Вылю Власев редко разговаривал с ним, и то только по делам службы. Он морщился при мягких шелестящих звуках его голоса, избегал его взгляда, но всегда прислушивался к его советам, считался с ним, как с хорошим специалистом. Он несколько раз пробовал «занести» его характеристику в свою записную книжку, но это ему никак не удавалось: образ этого человека ускользал от знакомых «показателей» и процентов, не укладывался ни в какую определенную и точную формулировку. А Павел Папазов полюбил его, сделал даже своим помощником по партийной работе. Он восхищался его скромностью и трудолюбием, ставил всем в пример его безупречную дисциплинированность.

Он стал поручать ему доклады, сбор членских взносов, посылал вместо себя на совещания партактива. Все эти поручения Игнат Арсов выполнял с жаром. Часто он сам подготавливал сведения о поведении и работе коммунистов бригады, и Павел Папазов только удивлялся:

— Можно подумать, что ты писал моей рукой и смотрел моими глазами!

— Помилуйте! — слегка склонялся перед ним Игнат Арсов. — Что вы говорите! Это вы научили меня во всем разбираться, оценивать все строго и беспристрастно. Всем, что я умею, я обязан вам.

Прошлой осенью он открыл начало большой, богатой медью жилы, но и это свое открытие приписал Папазову.

— Я работал по его указаниям, — утверждал он.

Папазов не помнил, чтоб он давал ему какие-нибудь «указания», но возражать почему-то не стал: промолчал, согласился с тем, что это его заслуга. «Заслуга» эта принесла ему славу, а вместе со славой и повышение по службе. С тех пор Арсов и Папазов стали неразлучными друзьями.

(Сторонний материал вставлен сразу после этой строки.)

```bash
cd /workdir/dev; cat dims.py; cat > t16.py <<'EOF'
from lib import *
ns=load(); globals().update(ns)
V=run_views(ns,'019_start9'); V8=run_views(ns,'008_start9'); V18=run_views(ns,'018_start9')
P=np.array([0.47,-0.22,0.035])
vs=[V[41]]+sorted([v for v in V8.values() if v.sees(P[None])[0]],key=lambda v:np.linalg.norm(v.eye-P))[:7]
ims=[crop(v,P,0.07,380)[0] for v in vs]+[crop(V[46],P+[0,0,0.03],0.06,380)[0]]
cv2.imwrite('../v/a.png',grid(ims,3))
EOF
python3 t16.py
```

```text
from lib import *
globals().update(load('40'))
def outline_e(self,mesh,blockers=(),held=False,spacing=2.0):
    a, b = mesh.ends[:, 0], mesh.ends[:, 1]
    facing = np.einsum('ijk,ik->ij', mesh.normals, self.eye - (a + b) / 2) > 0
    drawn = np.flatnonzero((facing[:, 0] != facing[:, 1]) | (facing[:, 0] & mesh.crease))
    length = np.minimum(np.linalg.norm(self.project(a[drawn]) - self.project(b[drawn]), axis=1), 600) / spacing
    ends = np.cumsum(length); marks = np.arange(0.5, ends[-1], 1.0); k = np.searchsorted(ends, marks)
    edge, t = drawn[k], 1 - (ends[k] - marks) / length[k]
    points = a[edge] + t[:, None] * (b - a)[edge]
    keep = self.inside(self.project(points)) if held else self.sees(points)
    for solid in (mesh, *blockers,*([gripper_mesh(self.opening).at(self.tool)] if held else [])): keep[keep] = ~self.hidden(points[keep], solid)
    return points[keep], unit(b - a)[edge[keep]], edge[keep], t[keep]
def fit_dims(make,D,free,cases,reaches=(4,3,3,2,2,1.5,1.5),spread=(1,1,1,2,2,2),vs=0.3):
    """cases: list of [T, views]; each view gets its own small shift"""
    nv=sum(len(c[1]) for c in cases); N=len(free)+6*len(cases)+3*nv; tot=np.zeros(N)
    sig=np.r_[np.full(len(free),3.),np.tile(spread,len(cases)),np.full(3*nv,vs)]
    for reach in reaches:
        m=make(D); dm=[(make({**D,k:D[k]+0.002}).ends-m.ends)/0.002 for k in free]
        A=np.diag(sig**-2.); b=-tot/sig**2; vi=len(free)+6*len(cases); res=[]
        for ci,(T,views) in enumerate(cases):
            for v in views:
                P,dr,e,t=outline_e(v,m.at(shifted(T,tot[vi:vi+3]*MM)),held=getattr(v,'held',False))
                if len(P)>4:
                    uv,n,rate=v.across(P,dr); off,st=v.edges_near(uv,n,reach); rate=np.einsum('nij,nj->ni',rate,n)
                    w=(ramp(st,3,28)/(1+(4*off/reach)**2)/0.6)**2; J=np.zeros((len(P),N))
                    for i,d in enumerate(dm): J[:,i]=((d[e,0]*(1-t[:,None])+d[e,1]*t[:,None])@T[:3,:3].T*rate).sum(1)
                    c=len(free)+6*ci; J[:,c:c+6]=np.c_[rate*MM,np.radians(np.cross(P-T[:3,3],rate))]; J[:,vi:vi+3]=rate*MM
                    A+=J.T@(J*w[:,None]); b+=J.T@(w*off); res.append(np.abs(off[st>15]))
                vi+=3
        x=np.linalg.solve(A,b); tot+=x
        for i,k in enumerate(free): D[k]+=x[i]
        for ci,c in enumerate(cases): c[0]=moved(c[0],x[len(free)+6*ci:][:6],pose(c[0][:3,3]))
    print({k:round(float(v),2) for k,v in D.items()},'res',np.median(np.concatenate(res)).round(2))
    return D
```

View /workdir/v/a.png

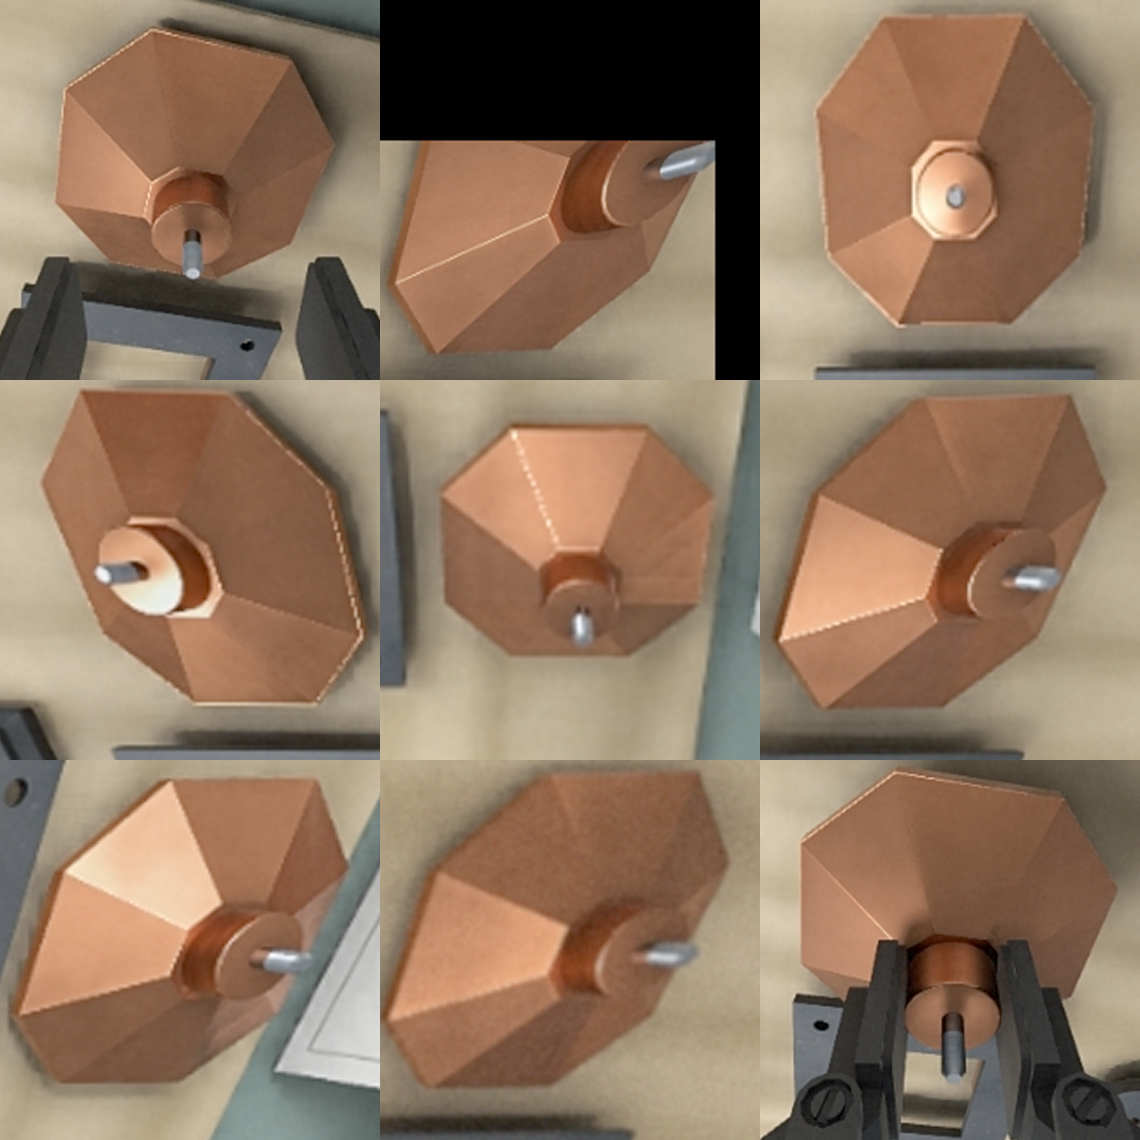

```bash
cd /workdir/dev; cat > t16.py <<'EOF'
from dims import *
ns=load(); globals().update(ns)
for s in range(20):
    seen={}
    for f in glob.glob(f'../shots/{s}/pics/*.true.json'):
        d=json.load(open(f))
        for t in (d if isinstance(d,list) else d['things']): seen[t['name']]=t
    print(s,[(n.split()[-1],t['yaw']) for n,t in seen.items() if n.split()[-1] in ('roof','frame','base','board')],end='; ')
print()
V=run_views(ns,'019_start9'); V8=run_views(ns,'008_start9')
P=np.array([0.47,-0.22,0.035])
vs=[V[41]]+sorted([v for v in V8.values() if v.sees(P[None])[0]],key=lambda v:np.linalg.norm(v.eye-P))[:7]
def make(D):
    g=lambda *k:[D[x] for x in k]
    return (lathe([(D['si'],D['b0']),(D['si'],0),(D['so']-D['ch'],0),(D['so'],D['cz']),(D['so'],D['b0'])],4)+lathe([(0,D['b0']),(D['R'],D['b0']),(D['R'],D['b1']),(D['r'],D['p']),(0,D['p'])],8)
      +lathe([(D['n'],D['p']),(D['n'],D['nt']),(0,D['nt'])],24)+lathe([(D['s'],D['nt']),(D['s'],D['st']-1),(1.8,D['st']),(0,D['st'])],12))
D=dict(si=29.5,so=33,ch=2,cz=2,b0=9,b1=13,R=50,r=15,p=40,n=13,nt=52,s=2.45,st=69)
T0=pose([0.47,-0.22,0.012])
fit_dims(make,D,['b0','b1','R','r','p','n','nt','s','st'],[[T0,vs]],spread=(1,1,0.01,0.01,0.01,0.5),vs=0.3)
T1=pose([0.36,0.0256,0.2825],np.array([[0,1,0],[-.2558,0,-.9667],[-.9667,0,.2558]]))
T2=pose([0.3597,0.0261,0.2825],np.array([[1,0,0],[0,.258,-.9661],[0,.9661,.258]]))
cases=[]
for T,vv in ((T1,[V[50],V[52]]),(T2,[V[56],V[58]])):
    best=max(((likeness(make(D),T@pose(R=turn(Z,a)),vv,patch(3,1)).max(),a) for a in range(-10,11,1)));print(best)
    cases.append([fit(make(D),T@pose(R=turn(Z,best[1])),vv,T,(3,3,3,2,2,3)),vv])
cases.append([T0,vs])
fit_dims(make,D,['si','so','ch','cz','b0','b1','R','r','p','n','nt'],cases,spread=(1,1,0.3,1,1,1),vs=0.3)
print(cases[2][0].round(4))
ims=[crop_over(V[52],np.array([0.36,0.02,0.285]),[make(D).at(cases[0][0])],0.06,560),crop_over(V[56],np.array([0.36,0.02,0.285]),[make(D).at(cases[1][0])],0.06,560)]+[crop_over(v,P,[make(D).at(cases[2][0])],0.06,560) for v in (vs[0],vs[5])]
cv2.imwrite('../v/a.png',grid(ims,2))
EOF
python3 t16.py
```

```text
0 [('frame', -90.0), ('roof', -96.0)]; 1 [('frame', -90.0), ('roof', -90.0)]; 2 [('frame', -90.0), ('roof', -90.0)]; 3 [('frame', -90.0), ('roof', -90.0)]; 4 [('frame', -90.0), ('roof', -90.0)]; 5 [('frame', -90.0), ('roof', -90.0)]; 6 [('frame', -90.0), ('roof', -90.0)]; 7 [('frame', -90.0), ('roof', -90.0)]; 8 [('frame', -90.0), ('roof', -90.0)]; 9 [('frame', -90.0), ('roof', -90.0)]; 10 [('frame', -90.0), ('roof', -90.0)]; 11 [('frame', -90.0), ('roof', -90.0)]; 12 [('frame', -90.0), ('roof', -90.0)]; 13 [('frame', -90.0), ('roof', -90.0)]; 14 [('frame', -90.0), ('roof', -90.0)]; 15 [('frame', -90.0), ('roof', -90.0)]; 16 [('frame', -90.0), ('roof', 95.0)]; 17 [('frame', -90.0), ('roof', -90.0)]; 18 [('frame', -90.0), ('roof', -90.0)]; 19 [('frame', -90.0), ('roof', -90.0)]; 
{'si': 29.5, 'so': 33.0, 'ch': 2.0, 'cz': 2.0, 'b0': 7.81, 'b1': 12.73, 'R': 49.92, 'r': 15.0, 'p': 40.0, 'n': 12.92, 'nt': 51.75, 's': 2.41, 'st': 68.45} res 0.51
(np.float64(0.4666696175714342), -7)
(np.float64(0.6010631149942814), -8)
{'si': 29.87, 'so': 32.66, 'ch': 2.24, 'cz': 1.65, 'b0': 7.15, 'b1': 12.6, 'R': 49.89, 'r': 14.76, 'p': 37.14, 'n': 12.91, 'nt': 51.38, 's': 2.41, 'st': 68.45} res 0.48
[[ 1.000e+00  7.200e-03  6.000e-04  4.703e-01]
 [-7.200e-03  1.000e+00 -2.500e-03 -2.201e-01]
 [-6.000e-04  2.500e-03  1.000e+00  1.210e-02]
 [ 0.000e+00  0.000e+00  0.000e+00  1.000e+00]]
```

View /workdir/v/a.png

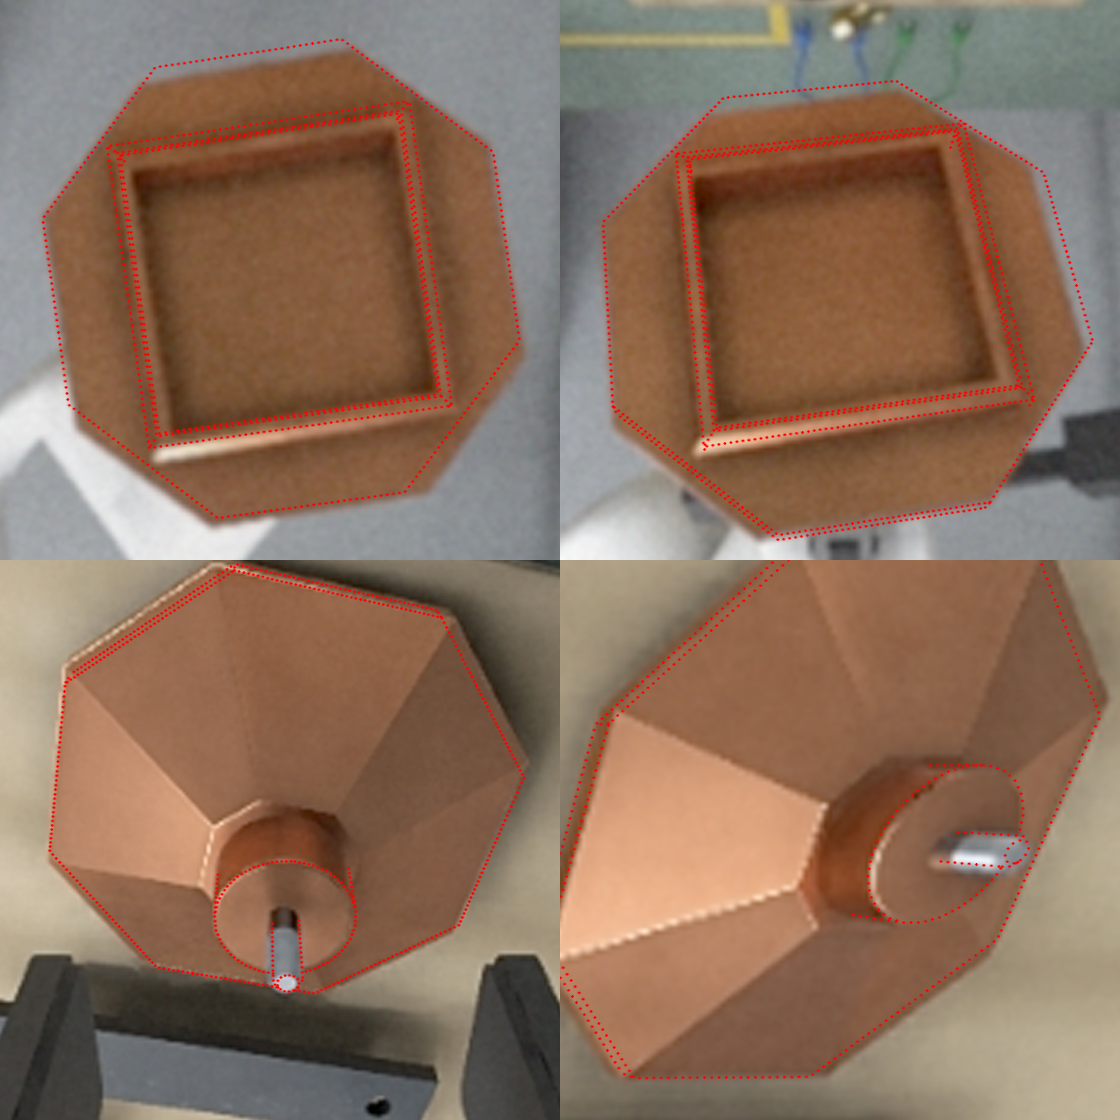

Той же прошлой осенью, когда Андрей рассказал товарищам о своей берилловой гипотезе, Павел Папазов вызвал к себе своего приятеля и прямо спросил его:

— Что ты об этом думаешь?

Игнат Арсов помолчал.

— Разрешите мне дать вам ответ через несколько дней, — сказал он наконец.

Прошла неделя, прошло десять дней. Игнат Арсов ездил в Софию в связи с бракоразводным делом. И однажды вечером он сам заговорил об Андрее.